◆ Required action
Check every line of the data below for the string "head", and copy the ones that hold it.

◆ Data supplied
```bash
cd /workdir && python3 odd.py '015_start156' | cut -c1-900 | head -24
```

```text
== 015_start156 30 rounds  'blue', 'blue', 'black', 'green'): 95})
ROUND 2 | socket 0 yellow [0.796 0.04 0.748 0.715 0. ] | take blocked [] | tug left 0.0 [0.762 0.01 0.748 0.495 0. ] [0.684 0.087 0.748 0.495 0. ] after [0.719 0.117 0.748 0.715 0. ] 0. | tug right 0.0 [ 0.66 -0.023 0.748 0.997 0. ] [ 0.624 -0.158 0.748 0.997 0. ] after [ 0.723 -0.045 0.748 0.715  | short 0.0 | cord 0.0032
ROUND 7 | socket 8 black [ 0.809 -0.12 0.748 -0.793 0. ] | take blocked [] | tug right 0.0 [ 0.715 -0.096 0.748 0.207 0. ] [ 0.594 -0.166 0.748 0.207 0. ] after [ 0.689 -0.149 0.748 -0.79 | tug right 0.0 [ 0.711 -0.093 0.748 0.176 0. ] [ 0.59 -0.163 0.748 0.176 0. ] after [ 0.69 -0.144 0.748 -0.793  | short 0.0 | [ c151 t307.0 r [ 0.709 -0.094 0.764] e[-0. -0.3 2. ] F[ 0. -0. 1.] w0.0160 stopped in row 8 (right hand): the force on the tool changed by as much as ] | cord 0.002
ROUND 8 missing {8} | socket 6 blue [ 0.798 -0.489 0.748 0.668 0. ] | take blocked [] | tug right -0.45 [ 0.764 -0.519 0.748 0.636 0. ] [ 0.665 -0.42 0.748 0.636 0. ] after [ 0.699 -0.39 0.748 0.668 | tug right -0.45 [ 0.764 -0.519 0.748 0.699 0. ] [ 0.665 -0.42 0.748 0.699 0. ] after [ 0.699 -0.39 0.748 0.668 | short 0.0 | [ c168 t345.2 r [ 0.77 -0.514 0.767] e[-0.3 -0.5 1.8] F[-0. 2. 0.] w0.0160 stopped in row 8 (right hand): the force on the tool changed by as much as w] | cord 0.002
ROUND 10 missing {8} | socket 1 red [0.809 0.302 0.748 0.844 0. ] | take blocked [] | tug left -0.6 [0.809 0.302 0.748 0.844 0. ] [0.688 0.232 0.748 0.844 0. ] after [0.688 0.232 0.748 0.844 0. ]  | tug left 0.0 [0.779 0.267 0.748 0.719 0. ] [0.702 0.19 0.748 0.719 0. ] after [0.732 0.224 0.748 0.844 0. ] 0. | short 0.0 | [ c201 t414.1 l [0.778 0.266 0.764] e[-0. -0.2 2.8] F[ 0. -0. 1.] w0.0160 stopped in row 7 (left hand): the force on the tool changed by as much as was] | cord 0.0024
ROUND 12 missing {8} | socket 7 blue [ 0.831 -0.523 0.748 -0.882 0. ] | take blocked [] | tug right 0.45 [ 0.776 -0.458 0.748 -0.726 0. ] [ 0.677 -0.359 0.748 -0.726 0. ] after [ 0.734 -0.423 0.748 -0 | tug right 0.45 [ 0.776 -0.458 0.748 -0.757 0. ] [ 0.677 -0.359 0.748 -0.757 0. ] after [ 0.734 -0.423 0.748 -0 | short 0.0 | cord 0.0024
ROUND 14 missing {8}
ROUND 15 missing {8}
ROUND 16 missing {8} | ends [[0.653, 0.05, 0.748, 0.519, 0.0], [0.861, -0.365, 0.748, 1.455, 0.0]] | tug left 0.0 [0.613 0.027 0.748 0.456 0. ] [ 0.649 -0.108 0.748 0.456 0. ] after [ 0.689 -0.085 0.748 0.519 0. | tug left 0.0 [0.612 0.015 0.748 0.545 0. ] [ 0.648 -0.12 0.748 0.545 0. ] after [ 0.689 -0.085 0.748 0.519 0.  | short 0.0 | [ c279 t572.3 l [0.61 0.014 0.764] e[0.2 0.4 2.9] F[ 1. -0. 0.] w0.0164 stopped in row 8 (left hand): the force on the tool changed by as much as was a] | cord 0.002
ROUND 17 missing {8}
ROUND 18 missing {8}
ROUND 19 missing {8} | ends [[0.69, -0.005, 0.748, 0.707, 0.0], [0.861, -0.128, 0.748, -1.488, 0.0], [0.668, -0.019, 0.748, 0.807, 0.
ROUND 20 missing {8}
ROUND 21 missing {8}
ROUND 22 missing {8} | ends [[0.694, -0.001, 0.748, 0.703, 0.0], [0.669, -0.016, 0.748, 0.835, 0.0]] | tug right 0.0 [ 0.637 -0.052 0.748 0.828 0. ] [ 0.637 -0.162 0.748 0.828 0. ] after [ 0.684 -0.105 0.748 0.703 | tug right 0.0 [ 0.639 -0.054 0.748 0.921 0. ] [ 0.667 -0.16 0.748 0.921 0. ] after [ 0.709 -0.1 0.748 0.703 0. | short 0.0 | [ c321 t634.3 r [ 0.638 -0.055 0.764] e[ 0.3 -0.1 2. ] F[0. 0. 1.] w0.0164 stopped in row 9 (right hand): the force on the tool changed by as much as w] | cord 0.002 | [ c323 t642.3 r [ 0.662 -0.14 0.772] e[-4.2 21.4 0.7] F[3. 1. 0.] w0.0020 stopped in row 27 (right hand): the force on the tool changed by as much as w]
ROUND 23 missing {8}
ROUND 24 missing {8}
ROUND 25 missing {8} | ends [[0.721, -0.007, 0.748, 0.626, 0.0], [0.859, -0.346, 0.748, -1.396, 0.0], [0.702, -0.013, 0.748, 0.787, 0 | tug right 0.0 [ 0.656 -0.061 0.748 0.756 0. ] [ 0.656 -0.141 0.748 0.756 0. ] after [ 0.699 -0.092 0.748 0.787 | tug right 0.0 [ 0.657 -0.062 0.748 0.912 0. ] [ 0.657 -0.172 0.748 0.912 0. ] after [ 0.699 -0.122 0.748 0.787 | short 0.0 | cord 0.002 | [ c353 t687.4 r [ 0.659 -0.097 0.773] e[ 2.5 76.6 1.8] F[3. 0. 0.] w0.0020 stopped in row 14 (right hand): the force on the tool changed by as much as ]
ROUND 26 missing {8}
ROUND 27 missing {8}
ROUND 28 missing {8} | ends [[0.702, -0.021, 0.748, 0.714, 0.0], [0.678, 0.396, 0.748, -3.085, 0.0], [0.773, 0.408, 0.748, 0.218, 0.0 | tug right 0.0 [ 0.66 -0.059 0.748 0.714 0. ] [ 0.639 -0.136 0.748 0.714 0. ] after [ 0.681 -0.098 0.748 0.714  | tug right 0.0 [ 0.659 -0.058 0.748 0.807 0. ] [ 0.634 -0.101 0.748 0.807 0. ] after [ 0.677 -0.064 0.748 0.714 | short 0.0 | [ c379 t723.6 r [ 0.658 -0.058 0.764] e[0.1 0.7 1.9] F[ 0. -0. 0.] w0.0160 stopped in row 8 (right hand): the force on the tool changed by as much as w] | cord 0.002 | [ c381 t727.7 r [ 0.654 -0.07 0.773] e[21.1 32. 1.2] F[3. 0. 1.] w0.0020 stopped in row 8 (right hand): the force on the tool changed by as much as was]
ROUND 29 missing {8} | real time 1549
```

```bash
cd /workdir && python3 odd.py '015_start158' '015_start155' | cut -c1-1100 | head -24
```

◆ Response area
cd /workdir && python3 odd.py '015_start156' | cut -c1-900 | head -24
cd /workdir && python3 odd.py '015_start158' '015_start155' | cut -c1-1100 | head -24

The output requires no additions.